Latin America is entering a period of profound economic
recession, financial crises, collapsing stock market quotations, prices, deep
devaluation of its currencies, growing unemployment, declining revenues and the
prospect of a prolonged socio-economic recession. The economic breakdown, which is still unfolding, affects
the entire political spectrum, extending from the far-right Uribe
regime in Colombia to the social-liberal Chilean and Brazilian governments of Bachelet and Lula da Silva to the
‘center-left' regimes of Evo Morales in Bolivia and Rafael Correa in Ecuador
and even to the leftist government of Hugo Chavez.

It is not surprising to see that rightist regimes[1],
embracing neo-liberal doctrines and deeply enmeshed in free trade agreements
with the US, following its path to economic collapse. The deepening crisis has affected, with equal or
greater force, the so-called ‘center-left' regimes of Brazil, Ecuador,
Argentina, Bolivia and Nicaragua.

The uniformity of the collapse of Latin American
economies raises important questions about the changes and claims of
independence, decoupling and post-liberal models, which many regime leaders,
ideologues and progressive US-European Latin American writers made over the
past several years.

The collapse of what some writers have referred to as Latin
America's ‘pink tide' and other more exuberant publicists referred to as the
new ‘revolutionary regimes' (and other more prudent analysts called the
‘post-neo-liberal' democracies) raises serious questions about the
emergence of a new dynamic heterodox model no longer subordinated to the
US.

The simultaneous economic crises in Latin America and
US/Europe call into question the degree of structural changes that were
implemented by the center-left Latin American regimes.

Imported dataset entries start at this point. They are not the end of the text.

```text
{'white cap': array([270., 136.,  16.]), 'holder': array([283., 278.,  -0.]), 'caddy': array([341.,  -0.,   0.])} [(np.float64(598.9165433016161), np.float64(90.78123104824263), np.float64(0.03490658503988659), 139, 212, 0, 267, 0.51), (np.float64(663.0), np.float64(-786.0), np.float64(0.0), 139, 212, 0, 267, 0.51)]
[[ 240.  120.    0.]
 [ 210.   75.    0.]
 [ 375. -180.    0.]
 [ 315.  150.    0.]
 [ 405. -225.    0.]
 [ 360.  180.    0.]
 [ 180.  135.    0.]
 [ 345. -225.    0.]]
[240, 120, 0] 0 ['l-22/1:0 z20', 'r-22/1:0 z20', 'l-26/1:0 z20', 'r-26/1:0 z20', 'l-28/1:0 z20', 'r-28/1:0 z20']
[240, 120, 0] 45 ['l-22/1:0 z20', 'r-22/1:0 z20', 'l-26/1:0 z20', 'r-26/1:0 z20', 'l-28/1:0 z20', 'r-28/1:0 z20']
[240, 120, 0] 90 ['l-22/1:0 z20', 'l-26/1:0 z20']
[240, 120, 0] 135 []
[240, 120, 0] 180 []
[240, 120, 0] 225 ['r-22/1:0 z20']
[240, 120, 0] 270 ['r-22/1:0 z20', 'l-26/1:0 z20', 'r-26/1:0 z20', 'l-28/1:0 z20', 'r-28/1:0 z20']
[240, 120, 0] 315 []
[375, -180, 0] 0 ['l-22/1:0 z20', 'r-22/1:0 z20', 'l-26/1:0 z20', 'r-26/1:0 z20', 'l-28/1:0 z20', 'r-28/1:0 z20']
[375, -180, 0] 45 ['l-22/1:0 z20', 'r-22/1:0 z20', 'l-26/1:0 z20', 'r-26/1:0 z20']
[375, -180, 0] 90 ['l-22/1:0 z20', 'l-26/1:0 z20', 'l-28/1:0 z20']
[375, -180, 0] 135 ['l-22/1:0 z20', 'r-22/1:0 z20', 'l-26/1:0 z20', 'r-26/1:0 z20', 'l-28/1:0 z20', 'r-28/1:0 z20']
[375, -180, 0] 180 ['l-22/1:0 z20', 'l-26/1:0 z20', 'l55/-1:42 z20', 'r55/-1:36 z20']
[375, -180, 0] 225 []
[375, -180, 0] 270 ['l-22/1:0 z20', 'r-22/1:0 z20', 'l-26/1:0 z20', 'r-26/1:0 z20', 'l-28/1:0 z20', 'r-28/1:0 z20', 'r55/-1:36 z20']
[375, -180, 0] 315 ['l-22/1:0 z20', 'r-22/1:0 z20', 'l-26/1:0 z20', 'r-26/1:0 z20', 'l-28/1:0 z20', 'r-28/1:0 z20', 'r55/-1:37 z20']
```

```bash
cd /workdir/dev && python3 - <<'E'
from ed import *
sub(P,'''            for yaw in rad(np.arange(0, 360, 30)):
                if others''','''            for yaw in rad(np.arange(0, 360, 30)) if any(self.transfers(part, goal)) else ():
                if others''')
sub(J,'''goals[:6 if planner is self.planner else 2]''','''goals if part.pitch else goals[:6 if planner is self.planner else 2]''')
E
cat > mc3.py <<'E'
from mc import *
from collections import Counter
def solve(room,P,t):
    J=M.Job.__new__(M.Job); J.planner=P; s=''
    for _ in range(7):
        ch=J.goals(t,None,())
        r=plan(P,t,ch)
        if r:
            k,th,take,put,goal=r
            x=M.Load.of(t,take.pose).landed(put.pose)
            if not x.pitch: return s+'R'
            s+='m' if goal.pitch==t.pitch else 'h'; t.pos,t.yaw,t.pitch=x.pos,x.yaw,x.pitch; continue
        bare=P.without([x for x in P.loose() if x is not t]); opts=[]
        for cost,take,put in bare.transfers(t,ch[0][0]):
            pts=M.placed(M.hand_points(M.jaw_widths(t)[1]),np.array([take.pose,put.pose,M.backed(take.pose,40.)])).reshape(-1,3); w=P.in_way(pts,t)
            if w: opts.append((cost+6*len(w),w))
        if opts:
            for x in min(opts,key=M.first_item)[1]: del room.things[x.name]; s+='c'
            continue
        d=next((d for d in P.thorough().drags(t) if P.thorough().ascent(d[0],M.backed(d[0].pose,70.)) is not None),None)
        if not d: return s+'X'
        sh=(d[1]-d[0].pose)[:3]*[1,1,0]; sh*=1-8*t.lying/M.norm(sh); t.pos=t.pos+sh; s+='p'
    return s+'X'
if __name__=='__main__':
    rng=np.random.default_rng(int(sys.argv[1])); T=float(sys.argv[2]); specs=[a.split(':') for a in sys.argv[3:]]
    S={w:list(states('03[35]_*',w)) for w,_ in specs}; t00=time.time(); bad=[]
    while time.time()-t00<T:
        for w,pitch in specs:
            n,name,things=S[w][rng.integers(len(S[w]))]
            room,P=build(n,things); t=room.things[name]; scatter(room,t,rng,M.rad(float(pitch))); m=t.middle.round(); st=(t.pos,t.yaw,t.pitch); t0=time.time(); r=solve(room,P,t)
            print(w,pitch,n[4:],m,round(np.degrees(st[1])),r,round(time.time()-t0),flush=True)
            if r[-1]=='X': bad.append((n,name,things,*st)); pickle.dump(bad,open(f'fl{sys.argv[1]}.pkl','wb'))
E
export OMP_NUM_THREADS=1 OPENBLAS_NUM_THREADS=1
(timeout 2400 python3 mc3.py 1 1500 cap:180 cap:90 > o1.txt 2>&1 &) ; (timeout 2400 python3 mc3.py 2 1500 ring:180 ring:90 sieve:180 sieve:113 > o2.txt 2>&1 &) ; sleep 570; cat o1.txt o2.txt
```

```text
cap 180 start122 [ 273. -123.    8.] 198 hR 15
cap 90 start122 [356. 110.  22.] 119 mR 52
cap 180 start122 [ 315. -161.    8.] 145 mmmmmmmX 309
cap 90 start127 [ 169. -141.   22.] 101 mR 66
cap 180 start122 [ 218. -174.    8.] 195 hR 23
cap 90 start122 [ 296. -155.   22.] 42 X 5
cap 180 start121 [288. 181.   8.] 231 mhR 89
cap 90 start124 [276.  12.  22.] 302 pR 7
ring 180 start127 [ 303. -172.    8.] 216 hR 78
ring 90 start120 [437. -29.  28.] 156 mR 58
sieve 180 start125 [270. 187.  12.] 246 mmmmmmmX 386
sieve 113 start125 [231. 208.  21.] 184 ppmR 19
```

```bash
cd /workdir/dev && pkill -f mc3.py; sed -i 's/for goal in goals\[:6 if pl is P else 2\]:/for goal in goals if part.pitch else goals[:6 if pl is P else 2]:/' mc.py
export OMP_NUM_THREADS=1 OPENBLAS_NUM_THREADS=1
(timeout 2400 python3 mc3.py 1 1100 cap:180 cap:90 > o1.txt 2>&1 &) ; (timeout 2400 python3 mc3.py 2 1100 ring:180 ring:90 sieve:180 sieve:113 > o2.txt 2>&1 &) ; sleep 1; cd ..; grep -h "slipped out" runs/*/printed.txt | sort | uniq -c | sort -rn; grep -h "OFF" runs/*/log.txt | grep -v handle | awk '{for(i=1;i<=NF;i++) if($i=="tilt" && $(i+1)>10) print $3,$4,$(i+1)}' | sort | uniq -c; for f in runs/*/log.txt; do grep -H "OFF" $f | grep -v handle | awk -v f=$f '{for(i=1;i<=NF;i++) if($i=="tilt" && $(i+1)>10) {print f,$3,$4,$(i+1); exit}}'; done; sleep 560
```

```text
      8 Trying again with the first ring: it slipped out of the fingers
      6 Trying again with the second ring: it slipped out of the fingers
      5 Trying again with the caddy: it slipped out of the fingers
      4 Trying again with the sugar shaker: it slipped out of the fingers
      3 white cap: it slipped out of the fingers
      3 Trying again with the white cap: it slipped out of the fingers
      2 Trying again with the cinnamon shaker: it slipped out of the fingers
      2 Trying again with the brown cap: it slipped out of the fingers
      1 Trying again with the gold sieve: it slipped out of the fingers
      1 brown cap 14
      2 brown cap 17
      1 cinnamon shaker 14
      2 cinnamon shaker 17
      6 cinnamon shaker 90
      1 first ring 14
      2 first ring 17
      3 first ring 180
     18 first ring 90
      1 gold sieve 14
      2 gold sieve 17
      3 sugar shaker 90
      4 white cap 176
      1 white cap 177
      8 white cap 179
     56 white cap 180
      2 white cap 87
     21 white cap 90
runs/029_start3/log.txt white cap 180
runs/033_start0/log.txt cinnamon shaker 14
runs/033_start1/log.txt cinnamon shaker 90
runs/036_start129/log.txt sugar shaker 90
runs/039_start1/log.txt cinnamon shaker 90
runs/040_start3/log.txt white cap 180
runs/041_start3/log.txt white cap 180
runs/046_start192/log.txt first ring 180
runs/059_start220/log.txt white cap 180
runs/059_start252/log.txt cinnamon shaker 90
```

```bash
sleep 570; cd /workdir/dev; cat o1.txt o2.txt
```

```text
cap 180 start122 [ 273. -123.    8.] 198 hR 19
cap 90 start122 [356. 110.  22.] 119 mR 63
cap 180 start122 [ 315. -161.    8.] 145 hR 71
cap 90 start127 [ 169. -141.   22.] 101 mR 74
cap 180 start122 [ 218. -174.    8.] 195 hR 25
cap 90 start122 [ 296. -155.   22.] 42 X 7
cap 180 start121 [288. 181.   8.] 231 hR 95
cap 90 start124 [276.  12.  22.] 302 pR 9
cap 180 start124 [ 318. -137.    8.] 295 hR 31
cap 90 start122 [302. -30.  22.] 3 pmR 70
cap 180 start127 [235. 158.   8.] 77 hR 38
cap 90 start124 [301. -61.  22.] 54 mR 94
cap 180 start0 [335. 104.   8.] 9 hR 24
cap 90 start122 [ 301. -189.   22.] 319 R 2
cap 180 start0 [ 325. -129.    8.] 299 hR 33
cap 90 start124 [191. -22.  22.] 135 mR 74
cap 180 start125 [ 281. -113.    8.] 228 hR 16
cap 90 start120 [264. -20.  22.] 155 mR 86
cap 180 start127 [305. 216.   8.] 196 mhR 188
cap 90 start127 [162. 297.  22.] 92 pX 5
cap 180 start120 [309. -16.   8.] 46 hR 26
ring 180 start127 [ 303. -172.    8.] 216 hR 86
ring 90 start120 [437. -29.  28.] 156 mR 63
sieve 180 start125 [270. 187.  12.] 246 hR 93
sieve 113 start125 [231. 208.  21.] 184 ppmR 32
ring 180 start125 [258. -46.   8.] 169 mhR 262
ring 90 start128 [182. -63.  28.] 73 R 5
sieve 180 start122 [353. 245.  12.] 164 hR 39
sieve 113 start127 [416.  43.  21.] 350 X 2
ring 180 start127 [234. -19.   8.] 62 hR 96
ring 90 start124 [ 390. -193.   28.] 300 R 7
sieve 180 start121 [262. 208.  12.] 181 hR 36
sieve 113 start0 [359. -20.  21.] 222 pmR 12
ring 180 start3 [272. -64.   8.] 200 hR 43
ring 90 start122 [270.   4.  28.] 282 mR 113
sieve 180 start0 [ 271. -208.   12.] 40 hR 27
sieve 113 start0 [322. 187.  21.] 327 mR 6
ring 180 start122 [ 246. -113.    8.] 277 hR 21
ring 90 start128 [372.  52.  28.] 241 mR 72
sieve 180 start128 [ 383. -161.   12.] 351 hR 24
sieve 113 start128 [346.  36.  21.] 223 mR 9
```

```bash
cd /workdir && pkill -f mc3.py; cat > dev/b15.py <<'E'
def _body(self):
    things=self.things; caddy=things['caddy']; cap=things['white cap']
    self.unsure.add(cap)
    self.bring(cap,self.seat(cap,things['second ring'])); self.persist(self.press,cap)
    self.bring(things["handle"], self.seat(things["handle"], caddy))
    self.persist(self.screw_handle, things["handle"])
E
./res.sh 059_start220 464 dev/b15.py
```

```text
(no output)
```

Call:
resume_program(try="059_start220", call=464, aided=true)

More specifically, the breakdown
focuses attention on the continuities in financial systems, trade
patterns, productive structure and free trade policies with their predecessor
neo-liberal regimes
. The
claims of ‘de-coupling' put forth by the pundits of the center-left have been
proven to be without substance.

Faced with the collapse of the center-left economies, their
former ideological cheerleaders have alternated between a deafening silence and
avoidance of any structural explanations, and/or to simply project ‘blame' on
the ‘casino capitalism' of the US.
The latter posture begs the question of the center-left regimes' domestic
policies which
opened their economies and made them
excessively vulnerable to Wall Street speculation. Up to the recent collapse, the intellectual defenders of the
‘center-left' had little to say about the Wall Street linkages, busying
themselves with the temporary high growth rates, which they attributed to the
‘new heterodox model'.

The problem avoidance and external finger pointing adopted
by the ideologues of the ‘New Latin American Left' reflects a fundamental
misunderstanding or ignorance of what was really going on within these
countries. They substituted
emotional gratification at rhetoric flourishes and symbolic changes and
privileged invitations to private soirees with the ‘center-left' presidents
over hard analyses of substantive policies and structural continuities. Disentangling illusions from reality is
the first step to coming to terms with the existing collapse affecting the
region and the disastrous consequences for the great majority of wage, salaried
and informal workers and peasants.

The ‘New Latin American Left' (According to Its
Publicists)

Despite the extensive and, in some cases, profound
differences in social structure, levels of economic development and sheer
wealth among Latin America's ‘center-left' regimes[2]
– their publicists, advocates and adversaries claimed they were breaking
with neo-liberalism and pursuing a vastly different socio-economic model, a
break with the past, a heterodox economic strategy which combined ‘market' and
‘state' in pursuit of what some claimed was ‘Twenty-First Century Socialism'.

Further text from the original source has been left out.